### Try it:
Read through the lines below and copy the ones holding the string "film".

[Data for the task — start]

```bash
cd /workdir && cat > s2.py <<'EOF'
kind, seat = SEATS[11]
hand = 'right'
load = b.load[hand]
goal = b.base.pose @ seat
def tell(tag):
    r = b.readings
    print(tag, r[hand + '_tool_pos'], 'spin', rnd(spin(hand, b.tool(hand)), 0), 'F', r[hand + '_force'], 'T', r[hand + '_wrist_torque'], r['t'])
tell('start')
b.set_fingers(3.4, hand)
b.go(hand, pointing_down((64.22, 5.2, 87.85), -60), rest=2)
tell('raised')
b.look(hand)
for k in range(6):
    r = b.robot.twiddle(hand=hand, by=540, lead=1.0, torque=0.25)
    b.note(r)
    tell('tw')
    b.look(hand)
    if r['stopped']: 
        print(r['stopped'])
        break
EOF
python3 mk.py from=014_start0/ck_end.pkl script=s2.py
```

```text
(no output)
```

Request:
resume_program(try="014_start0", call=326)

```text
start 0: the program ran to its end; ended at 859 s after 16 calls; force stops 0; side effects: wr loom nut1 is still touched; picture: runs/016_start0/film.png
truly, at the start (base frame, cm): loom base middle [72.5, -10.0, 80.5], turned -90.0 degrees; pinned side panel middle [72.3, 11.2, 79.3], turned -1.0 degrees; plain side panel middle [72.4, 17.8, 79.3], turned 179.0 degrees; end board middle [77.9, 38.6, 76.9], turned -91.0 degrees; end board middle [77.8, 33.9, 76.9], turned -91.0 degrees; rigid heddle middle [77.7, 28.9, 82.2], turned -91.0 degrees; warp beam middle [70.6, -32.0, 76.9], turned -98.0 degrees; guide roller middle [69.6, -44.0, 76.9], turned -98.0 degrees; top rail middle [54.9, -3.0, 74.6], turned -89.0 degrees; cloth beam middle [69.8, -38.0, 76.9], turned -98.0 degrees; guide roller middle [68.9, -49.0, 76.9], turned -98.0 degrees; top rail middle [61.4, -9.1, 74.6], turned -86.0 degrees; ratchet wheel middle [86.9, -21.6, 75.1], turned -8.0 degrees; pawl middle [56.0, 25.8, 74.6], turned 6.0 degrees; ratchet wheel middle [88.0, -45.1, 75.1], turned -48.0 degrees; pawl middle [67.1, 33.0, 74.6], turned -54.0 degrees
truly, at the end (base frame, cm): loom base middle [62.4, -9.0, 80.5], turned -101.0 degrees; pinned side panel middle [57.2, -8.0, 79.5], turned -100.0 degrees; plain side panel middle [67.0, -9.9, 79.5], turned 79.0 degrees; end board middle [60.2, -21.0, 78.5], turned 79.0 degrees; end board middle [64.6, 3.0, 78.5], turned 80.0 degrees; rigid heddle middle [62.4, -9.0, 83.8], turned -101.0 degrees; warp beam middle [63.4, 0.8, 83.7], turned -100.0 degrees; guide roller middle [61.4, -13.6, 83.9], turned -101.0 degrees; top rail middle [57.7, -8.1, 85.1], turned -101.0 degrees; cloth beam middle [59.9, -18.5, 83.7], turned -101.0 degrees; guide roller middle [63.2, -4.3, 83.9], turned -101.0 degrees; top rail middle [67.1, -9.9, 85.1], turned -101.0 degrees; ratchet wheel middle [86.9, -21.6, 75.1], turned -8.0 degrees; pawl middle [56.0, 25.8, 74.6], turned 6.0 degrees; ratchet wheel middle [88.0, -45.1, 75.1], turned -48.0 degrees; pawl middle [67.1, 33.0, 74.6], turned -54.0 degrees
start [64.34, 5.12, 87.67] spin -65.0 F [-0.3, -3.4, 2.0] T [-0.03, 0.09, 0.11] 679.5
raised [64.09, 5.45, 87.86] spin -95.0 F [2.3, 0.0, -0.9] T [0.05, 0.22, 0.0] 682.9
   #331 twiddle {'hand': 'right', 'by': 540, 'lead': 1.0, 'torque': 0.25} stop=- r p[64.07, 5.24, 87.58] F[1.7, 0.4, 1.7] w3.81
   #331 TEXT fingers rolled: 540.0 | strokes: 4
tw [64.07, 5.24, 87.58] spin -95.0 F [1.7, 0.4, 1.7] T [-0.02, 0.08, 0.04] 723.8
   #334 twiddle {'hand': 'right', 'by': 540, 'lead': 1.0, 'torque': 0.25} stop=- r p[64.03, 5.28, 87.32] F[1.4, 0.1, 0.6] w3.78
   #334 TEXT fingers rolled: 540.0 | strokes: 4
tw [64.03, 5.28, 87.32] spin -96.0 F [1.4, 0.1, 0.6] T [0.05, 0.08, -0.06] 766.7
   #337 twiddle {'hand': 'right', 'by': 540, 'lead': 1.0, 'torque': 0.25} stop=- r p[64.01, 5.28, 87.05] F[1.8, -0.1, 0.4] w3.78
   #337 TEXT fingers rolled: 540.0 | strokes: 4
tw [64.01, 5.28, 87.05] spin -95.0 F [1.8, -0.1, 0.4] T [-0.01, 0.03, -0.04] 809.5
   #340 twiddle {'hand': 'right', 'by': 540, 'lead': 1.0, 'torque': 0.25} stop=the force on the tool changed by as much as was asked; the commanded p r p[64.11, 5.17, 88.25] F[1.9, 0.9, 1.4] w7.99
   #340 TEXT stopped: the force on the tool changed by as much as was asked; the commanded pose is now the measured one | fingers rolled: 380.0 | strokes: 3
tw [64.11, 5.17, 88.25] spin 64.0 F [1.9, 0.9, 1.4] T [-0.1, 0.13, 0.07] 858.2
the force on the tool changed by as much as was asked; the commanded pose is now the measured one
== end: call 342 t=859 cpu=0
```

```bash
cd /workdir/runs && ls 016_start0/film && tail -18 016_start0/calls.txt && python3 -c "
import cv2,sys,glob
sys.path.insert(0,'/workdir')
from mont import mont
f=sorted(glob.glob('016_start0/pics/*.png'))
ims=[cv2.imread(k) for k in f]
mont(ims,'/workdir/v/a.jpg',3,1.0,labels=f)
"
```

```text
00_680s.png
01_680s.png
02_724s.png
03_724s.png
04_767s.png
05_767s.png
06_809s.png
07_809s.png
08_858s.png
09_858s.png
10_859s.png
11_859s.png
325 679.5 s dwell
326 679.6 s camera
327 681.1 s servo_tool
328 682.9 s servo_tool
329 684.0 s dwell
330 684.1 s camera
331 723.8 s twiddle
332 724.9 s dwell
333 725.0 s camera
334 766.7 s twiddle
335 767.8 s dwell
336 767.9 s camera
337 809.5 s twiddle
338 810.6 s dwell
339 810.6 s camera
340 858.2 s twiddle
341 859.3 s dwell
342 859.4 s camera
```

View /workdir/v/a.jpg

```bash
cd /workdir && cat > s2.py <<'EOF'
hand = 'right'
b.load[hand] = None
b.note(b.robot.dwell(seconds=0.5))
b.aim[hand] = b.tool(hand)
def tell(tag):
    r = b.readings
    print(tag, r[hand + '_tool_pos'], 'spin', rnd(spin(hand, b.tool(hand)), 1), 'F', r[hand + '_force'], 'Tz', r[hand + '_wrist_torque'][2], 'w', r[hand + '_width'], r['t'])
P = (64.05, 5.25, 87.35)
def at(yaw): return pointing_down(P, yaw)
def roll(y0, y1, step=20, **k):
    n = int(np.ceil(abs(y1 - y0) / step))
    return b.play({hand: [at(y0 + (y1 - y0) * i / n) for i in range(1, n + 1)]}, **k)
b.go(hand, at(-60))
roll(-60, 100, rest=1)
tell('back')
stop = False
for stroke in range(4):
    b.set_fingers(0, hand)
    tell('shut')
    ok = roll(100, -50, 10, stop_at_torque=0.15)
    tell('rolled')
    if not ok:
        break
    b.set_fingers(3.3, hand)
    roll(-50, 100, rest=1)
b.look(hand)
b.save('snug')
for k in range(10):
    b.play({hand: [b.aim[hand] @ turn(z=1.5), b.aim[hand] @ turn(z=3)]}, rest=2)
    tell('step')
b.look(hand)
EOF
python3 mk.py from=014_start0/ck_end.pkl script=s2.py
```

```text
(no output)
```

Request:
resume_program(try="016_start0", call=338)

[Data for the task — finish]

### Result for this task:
start 0: the program ran to its end; ended at 859 s after 16 calls; force stops 0; side effects: wr loom nut1 is still touched; picture: runs/016_start0/film.png
cd /workdir/runs && ls 016_start0/film && tail -18 016_start0/calls.txt && python3 -c "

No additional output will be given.